44. Now, there may be a detention order which is based on several grounds but all the grounds are inter-related and are not severable. In such a case, the entire detention order will have to be held invalid once one of the grounds which cannot be severed from the other grounds, is found to be illusory, non-existent or invalid for any reason whatsoever. As against this, there may be a detention order based on an occurrence which has given rise to other occurrences, which are also made grounds of detention but they are independent of the first occurrence. The main occurrence may be stale and therefore may not be available for being made a ground for detention under Section 3 but on that account it cannot be held that the subsequent occurrences which have also been made grounds for detention and which are not stale and are severable, cannot be availed of for passing an order of detention.

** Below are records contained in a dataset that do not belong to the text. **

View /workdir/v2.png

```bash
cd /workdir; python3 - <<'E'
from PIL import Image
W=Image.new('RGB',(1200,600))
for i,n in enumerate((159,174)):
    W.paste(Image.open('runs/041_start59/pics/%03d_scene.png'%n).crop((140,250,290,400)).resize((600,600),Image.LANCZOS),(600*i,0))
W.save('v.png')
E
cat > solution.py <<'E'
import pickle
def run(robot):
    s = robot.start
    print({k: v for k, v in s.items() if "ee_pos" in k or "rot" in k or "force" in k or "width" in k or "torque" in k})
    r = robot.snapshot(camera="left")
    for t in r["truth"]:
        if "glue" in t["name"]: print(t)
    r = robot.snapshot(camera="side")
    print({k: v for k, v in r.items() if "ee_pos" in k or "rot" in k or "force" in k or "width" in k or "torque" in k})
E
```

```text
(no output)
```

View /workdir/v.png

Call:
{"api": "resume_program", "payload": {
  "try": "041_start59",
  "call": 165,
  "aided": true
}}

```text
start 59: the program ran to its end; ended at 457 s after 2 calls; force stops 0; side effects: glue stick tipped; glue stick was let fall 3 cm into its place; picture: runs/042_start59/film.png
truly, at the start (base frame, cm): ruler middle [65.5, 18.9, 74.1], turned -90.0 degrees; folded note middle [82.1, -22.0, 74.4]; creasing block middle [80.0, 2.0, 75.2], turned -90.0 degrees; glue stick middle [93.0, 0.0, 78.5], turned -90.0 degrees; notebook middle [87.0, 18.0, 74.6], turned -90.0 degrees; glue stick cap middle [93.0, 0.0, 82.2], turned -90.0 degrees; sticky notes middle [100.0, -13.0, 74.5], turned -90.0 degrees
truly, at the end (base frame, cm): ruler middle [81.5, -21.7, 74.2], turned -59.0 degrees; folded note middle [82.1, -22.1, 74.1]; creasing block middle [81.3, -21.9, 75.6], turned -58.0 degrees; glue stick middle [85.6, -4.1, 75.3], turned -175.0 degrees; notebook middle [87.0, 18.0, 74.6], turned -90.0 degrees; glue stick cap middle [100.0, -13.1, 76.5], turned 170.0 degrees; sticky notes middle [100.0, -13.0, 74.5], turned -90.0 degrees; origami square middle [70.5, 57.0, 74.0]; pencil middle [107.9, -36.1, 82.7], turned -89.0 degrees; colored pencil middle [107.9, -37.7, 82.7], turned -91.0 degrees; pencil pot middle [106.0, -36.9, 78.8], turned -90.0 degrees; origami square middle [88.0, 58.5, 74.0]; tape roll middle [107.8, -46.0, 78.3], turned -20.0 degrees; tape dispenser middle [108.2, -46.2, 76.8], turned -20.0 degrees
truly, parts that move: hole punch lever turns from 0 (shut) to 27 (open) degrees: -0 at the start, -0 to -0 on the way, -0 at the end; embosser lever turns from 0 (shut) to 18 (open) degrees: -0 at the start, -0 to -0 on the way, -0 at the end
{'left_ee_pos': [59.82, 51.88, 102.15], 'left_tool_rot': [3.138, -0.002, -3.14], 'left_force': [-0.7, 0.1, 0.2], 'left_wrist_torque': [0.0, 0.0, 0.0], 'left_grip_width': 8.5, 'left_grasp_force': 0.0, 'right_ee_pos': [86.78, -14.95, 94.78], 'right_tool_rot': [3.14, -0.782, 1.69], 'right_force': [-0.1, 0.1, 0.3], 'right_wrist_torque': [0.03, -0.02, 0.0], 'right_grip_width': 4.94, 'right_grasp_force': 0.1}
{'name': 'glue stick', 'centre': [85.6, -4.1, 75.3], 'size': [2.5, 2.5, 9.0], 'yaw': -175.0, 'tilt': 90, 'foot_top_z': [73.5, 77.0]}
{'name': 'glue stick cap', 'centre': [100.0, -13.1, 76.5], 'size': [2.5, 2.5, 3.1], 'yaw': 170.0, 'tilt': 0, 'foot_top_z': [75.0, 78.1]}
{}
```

45. Sri Bhatia, learned counsel for the petitioner, has strenuously pressed that petitioner's previous detention under the order dated 3-8-1981 and the revocation of that order are matters related to procedural safeguards and therefore, non-consideration thereof renders the entire order invalid. The argument is valid only for the first two grounds. The two grounds were inter-related. The cause for the occurrence mentioned in the second ground would arise only if the informant Ram Ugrah was in fact such a witness whose testimony could tilt the decision of the case mentioned in the first ground one way or the other. For this purpose it was necessary for the District Magistrate to consider she factum of previous detention and revocation thereof. The argument is, however, not valid for the third ground which is independent of the first and second grounds. However, in the present case, even the third ground has become invalid on account of the judgment of acquittal passed after trial. Despite the judgment of acquittal, an occurrence which was the subject-matter of trial, may be available for preventive detention, but that would be when the detaining authority asserts that the trial ended in acquittal because the witnesses were terrorised by the detenu and on account of the terror spread by him fair trial was not possible and is not possible in respect of the cases still pending against him. That, however, is not the plea of the opposite parties in the present case.

46. With this explanatory note I agree that the petition deserves to be allowed and the impugned order of detention dated 3-2-1985 contained in Annexure No. 1 is liable be quashed.

K.S. Varma, J.

47. I have gone through the judgment prepared by my learned brother S. C. Mathur, J. and I agree with the elaboration made by him.

G.B. Singh, J.

48. I have gone through the judgment prepared by my, learned brother Hon'ble K. S. Varma, J. and I agree with the conclusions arrived at by him. I have also gone through the elaboration made by my brother Hon'ble S. C. Mathur, J. and I agree with the same.